Jon Lee Anderson, jornalista da revista New Yorker, biógrafo de Che Guevara e autor dos mais completos perfis de líderes latino-americanos como o ex-presidente venezuelano Hugo Chávez e o ditador chileno Augusto Pinochet, acredita que, se estivesse vivo, Che Guevara veria os governos de esquerda na América Latina como “um bando de superficiais”.
“Dilma (Rousseff), Brasil… Isso não é governo de esquerda, isso é outra coisa, é desenvolvimentismo! Velar, finalmente, pelos 40 milhões de cidadãos mais miseráveis que vivem na merda em seus casebres e entregar a eles R$ 100 mensais não faz de você um governo de esquerda. Isso é pragmatismo puro!”, diz.
Lee Anderson também não poupa o Brasil de sua crítica afiada sobre a censura a biografias (mais informações nesta página). Para escrever Che Guevara – Uma biografia, lançada em 1997, ele se mudou com a mulher e os três filhos para Cuba por três anos, parte dos quais escreveu à frente da mesma escrivaninha usada pelo revolucionário marxista, cercado por seus livros e anotações no escritório da casa onde Che viveu com sua segunda mulher, a cubana Aleida March.
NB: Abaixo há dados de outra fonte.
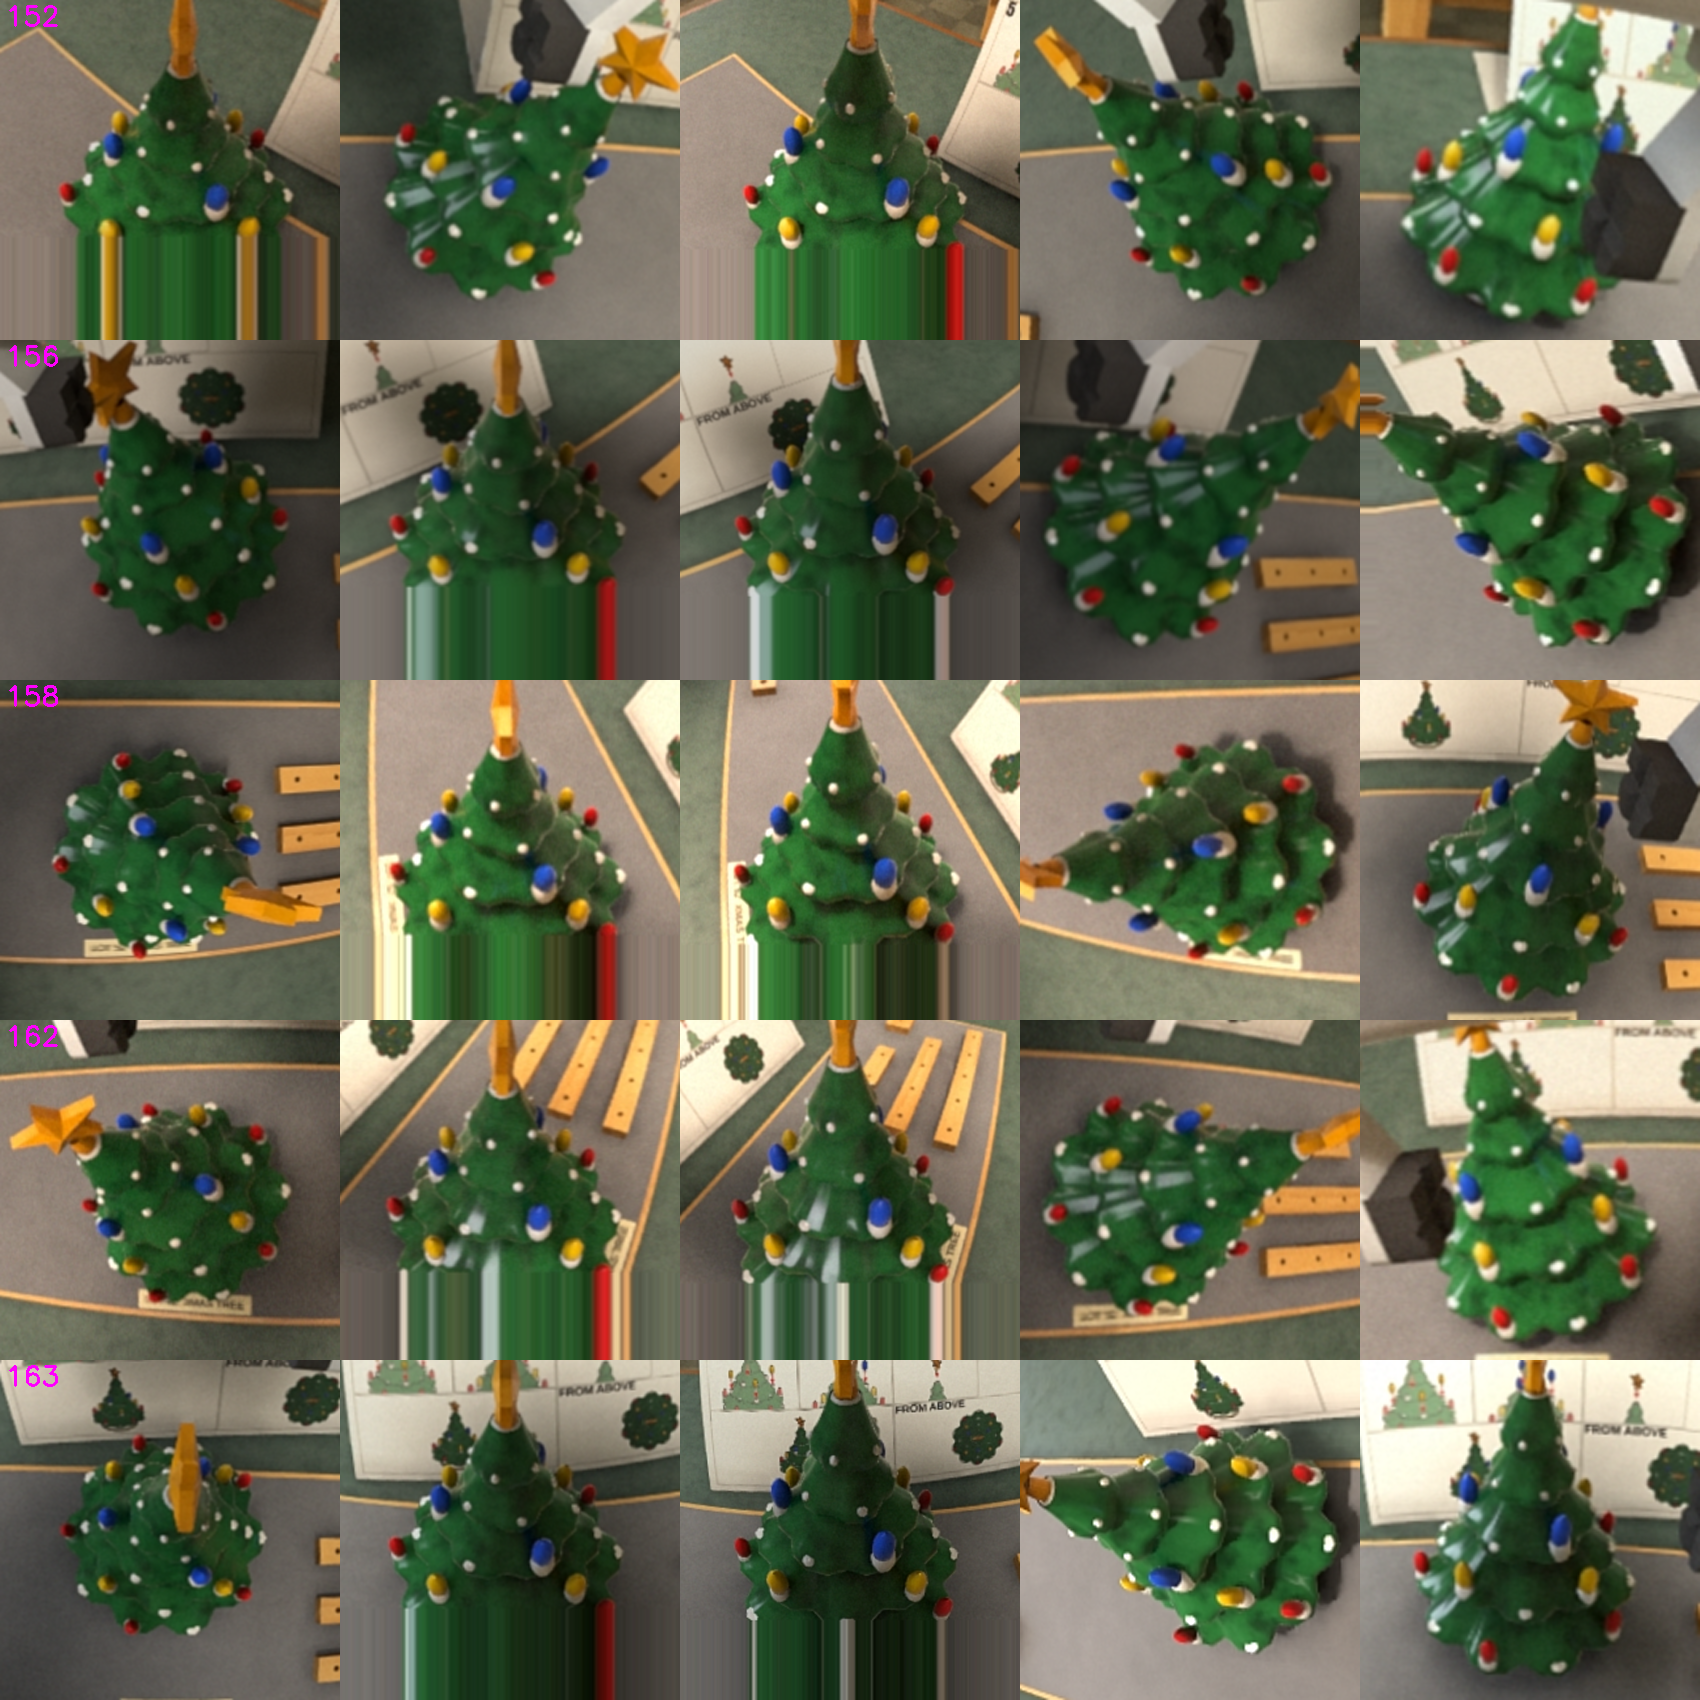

O jornalista americano esteve no Rio para ministrar uma oficina de reportagem promovida pela Fundação Gabriel García Márquez para o Novo Jornalismo Ibero-americano, em parceria com as revistas Piauí e Serrote e o Instituto Moreira Salles.
Se Che Guevara acordasse hoje, o que ele acharia da esquerda na América Latina?
Jon Lee Anderson – O Che diria que são um bando de superficiais. Como figura pública, ele os defenderia, porque os veria como a única possibilidade de manter viva a esquerda na América Latina, mas em particular, estou seguro de que seria um crítico severo desses regimes, que não são verdadeiramente de esquerda. São matutos, corruptos que ostentam ser de esquerda. Argentina, Brasil, Nicarágua, Equador… Parecem-me bem pragmáticos. Correa (Rafael, presidente do Equador), entregou o Yasuní aos chineses (o governo autorizou a exploração de três blocos de petróleo sobre o Parque Nacional de Yasuní, decisão ligada à dívida de US$ 10 bilhões que tem com a China). Talvez a Bolívia seja uma exceção porque lá a esquerda não era só uma questão de economia, mas de reivindicação histórica. Então, Che veria que finalmente o país mais indígena da América Latina tem um presidente indígena e isso seria de grande orgulho para ele. Ele seria um amigo da Bolívia, ainda que em particular pudesse ter reservas sobre aspectos desse período mais pragmático.
Como veria as mudanças que o regime de Raul Castro está fazendo em Cuba?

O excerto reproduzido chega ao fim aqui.